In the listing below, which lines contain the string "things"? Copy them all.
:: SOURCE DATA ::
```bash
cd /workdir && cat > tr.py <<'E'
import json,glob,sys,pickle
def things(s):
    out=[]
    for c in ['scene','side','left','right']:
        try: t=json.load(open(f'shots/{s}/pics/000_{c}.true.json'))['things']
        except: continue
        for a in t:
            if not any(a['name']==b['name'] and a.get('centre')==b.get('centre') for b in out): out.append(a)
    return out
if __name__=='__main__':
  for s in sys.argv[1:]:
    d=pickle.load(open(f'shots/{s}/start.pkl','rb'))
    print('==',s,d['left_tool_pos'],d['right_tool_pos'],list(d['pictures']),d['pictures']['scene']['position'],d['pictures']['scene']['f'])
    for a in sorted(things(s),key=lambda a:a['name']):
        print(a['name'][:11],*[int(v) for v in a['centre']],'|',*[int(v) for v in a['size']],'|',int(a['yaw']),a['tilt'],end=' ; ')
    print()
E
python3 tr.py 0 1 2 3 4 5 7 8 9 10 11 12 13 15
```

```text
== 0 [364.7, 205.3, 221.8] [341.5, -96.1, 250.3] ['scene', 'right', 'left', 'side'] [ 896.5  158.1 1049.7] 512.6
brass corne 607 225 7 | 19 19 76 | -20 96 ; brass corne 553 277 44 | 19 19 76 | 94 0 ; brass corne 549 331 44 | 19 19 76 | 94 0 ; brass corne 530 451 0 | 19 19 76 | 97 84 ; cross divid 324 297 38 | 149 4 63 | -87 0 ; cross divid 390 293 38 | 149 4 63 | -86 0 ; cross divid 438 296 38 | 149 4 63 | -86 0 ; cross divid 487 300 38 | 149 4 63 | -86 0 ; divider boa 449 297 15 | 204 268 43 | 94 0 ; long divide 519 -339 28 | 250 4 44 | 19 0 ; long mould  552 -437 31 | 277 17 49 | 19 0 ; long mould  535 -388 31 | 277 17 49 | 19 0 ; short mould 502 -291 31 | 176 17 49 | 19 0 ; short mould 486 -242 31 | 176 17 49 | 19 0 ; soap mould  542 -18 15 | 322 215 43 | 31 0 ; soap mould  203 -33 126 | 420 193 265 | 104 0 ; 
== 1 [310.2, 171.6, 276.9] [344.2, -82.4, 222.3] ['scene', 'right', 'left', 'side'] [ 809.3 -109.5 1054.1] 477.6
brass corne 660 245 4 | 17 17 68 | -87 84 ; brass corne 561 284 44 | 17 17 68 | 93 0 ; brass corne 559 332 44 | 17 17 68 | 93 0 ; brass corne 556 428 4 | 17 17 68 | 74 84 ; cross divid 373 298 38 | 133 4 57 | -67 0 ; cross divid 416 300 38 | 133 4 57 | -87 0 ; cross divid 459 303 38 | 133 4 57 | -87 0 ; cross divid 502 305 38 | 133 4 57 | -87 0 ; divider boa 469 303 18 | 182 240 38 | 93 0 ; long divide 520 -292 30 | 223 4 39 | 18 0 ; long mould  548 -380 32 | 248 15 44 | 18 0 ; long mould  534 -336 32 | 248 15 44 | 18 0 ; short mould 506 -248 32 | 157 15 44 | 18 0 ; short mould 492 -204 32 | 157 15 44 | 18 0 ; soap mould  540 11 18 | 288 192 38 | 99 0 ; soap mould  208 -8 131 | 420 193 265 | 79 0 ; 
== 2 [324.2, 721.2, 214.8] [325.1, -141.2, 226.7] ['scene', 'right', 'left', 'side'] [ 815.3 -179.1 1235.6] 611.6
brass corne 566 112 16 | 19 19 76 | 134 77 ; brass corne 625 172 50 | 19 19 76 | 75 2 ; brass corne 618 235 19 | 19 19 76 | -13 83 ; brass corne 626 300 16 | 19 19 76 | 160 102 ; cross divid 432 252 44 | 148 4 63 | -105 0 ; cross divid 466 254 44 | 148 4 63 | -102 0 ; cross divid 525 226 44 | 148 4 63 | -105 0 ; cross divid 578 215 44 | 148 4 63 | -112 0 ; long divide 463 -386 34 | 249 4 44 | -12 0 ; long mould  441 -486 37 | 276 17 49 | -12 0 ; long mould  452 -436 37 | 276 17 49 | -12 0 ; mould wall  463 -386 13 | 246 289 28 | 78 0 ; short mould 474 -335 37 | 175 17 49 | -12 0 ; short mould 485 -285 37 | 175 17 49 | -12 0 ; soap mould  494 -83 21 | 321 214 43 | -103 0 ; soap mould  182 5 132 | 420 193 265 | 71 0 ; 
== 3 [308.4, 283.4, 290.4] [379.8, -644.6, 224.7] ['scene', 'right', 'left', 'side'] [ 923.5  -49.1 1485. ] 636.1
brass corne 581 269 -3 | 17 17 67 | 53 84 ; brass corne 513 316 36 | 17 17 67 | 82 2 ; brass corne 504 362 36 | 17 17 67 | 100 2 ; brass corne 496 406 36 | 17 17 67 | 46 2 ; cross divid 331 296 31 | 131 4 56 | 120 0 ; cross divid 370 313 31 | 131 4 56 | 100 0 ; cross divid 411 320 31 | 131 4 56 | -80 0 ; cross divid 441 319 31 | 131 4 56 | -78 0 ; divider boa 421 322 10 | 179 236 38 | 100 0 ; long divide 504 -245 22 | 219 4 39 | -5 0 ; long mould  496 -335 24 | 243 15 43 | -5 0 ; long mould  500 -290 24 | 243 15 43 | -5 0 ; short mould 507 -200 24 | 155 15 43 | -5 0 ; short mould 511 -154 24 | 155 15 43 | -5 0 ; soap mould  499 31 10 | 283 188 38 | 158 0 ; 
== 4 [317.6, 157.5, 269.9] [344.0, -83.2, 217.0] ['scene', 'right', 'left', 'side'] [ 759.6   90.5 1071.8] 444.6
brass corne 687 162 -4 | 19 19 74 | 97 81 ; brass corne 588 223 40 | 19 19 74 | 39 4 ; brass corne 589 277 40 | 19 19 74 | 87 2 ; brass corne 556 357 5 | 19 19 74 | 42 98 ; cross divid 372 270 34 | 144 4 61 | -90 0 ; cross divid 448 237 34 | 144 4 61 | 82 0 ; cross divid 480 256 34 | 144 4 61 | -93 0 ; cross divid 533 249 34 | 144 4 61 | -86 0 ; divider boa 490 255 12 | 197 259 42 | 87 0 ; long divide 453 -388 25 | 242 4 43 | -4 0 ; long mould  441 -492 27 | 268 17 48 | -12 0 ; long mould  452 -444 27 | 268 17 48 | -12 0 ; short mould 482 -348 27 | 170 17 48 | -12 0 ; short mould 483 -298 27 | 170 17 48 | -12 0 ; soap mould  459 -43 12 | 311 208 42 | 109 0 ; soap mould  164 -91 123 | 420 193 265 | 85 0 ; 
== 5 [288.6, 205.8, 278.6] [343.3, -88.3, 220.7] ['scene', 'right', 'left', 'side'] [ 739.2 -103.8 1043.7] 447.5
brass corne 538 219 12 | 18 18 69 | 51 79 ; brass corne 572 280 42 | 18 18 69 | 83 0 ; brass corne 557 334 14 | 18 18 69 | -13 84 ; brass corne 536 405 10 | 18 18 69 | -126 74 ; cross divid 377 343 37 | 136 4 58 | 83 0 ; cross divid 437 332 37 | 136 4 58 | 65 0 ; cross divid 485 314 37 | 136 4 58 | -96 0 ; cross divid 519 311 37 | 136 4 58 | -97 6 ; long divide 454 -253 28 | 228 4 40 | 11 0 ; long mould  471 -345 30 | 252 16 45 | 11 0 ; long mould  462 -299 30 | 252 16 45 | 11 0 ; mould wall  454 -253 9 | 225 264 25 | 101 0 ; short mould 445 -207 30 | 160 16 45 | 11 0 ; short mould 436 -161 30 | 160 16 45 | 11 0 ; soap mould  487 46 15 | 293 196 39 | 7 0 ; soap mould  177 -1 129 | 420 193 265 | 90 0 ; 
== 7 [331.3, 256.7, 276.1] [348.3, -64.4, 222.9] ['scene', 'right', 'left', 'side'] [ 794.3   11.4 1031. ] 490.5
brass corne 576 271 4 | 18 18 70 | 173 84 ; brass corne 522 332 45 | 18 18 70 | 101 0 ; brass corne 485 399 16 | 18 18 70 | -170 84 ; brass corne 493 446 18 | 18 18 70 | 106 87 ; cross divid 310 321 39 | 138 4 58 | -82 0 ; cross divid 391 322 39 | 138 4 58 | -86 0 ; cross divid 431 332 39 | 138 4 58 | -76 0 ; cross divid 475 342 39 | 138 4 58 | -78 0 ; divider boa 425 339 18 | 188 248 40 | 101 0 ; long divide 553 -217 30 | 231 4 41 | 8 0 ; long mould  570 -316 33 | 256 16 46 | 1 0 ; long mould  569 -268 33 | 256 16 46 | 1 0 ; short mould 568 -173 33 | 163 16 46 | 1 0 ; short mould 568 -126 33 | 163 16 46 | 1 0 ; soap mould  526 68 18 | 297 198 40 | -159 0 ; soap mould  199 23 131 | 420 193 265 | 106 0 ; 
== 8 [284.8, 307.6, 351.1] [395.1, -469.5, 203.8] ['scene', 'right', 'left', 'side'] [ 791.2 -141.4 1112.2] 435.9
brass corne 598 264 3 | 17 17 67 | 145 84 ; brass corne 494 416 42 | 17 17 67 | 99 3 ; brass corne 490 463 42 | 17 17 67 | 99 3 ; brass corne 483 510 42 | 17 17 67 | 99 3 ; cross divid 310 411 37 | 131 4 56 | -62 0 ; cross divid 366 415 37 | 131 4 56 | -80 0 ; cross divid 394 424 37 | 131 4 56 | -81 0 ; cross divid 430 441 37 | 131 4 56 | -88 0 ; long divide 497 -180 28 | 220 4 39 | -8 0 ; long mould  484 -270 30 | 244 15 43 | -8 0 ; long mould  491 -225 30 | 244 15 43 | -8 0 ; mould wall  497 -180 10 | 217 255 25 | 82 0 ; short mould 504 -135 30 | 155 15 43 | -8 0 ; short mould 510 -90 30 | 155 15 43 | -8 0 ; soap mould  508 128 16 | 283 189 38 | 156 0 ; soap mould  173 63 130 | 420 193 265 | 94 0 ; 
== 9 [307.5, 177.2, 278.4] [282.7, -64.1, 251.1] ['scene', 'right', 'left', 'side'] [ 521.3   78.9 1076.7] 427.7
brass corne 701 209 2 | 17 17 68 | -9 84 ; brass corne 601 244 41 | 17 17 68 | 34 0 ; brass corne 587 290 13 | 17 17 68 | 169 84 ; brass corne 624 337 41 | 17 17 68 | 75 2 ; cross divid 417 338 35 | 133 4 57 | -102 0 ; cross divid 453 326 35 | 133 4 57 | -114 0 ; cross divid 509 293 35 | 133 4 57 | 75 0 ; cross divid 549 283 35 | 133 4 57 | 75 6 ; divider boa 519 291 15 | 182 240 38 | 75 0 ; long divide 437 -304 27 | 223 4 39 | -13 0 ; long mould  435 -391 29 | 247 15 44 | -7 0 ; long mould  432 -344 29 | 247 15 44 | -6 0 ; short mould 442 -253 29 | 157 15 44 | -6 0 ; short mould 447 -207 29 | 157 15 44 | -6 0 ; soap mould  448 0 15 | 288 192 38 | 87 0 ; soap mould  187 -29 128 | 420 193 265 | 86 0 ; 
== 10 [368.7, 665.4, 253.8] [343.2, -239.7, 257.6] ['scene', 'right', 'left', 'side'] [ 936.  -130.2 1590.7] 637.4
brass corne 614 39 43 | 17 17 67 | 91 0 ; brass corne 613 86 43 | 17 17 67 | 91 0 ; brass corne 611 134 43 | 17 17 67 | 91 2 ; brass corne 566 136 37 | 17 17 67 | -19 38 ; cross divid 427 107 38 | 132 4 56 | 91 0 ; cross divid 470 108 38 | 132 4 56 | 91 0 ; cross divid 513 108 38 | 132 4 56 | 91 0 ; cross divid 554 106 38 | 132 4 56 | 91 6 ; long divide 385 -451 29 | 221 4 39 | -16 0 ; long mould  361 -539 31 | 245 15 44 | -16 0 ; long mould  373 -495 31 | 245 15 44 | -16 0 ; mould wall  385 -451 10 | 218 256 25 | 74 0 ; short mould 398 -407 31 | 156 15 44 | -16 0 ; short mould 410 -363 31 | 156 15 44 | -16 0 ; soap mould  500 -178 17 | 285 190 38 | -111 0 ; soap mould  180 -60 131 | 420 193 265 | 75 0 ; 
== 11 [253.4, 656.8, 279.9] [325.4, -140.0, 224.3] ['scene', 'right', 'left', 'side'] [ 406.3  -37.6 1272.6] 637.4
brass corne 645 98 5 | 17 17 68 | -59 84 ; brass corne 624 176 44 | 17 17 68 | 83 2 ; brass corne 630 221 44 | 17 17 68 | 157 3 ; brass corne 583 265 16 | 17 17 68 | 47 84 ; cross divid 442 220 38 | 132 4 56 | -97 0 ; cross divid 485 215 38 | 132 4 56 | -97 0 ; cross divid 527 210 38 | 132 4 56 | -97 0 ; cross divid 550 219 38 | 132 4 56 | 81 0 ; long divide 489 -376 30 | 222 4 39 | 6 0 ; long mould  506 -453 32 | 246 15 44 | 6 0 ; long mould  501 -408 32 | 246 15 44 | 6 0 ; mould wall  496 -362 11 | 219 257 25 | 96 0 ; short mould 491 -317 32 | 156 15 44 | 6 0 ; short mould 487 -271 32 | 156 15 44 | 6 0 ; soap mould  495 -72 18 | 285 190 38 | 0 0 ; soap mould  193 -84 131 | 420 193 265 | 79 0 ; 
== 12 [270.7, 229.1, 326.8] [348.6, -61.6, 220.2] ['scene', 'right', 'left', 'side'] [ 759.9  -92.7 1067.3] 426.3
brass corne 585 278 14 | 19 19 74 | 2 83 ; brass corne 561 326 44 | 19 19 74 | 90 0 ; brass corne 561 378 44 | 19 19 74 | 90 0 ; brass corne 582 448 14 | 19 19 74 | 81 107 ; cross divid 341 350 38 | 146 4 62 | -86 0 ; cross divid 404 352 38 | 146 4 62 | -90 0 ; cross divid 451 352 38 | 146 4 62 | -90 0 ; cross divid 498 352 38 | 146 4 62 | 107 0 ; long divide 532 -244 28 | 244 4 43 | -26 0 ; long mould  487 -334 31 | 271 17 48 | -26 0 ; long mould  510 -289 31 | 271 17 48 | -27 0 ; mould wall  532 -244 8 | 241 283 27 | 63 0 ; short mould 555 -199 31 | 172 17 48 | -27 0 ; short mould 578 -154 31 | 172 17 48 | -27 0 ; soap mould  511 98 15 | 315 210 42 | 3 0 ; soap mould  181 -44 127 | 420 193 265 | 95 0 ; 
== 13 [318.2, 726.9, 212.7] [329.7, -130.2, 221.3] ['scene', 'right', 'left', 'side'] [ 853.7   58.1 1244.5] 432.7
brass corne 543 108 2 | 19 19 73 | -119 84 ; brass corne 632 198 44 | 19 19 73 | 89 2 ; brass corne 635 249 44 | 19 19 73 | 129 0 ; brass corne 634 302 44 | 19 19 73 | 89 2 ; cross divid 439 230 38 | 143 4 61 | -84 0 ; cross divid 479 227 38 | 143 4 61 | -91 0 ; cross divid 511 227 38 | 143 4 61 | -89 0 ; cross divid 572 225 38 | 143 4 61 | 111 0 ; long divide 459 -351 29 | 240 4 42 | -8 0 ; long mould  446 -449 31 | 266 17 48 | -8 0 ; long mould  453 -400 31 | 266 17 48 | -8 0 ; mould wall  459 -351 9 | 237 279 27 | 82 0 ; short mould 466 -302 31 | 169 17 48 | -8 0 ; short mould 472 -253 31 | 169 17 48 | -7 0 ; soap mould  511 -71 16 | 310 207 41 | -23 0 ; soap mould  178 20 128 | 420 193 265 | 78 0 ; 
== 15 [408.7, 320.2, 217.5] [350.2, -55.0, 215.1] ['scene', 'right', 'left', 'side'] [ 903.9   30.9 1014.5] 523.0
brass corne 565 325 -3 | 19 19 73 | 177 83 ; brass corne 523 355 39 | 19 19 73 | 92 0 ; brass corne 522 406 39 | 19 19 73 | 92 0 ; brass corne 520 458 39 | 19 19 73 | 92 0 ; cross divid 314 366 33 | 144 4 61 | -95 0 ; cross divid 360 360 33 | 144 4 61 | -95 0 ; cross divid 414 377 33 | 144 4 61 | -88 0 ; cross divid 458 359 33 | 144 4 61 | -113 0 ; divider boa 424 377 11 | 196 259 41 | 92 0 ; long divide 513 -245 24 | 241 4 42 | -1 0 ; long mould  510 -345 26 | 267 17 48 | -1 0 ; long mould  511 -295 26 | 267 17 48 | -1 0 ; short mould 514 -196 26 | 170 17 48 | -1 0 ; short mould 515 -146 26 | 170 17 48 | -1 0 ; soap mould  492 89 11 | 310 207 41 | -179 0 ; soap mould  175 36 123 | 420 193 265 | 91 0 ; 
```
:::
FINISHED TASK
def things(s):
        try: t=json.load(open(f'shots/{s}/pics/000_{c}.true.json'))['things']
    for a in sorted(things(s),key=lambda a:a['name']):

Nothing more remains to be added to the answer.